Influences
Added 2023-08-22 10:13:26 +0000 UTCI wanted to make a post about some of my primary influences as an illustrator. I find inspiration from many sources, I use photographs and movies for reference, I look at illustration and fine art, but there are a few key artists whose work strongly influences mine.
Mort Drucker





Legendary MAD Magazine illustrator Mort Drucker is among my absolute favorite artists, and maybe my biggest influence both consciously and subconsciously. When I was a kid I used to eagerly look through every issue of MAD I could get my hands on to find the strips that he drew - I love the scribbly looseness of his line work, his absolute mastery of caricature and likeness, the playful cartooning in his proportions and compositions. It doesn’t hurt that he mostly drew comics about movies - I learned about many classics by reading his parodies first, long before I saw the actual films. His work is probably one of the reasons why movies are so important to me today and why I love to recreate them in drawings.
Sergio Toppi







Famed Italian comics maestro Sergio Toppi blows me away with his astonishing graphic compositions and fascinating textures - I absolutely adore the strange curved patchwork hatching that he would use to fill in areas of shadow, or to describe hair. I have tried to assimilate some of that approach into my own work and it’s from him that I started to add rectangles and other geometric areas of black behind figures to create more interesting compositions.
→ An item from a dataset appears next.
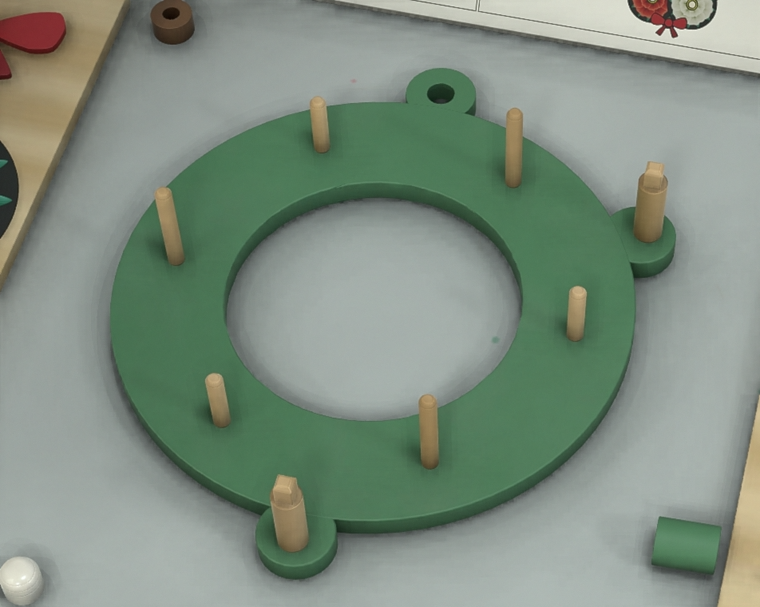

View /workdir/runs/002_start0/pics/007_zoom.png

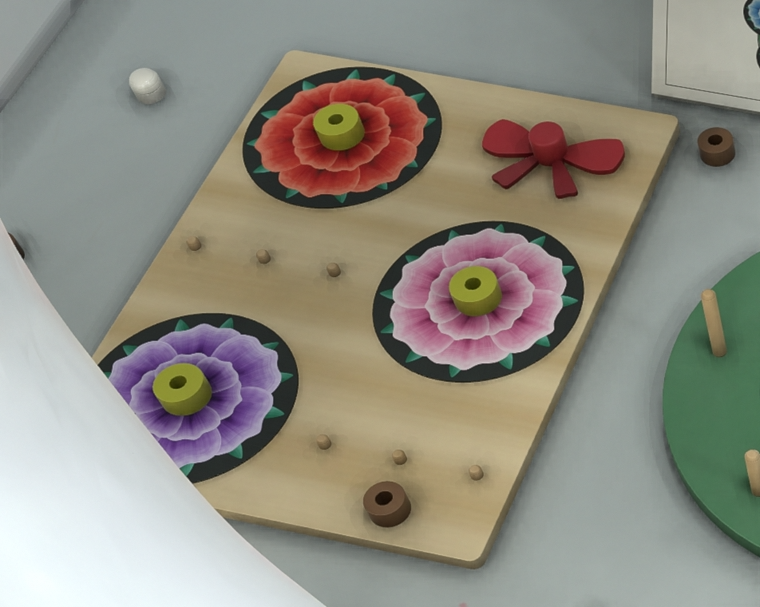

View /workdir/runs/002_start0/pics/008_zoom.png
He also clearly uses a lot of photo reference but his highly idiosyncratic rendering elevates them above mere copies.
One thing that both Drucker and Toppi do that I as yet haven’t fully embraced is their ability to distort their figures, exaggerating the proportions. I think this probably is due to my third major influence:
Frank Quitely



I feel very fortunate that I am able to call Quitely a friend - after admiring his work since I was a teenager I was given the opportunity to share studio space with him in Glasgow for a couple of years, where I got to witness his meticulous drawing first-hand. Interestingly although the majority of his work is in the action/superhero genre, Quitely is also strongly influenced by a humour cartoonist (in this case Dudley D Watkins). I love Quitely’s naturalism, his “realistic” proportions for his characters - although stylized they are never drawn with exaggerated bulging muscles, they always feel like authentic people wearing actual fabric costumes, and he always includes the smallest of details like seams, laces, eyelets, zippers. I also love that through the superb use of shadows his drawings always feel like they have solidity and depth. The way he includes details on the edges of the panels, figures or background objects that are partially (or sometimes nearly entirely) cut off by the border, always gives the sense that the scenes extend beyond the frame - like we are looking through a window and seeing only a section of a complete world.
These are only three of my influences but they are the ones that I think I am most consciously trying to emulate when I make my own work. If you weren’t already familiar with them, I hope that I’ve given you some new stuff to explore!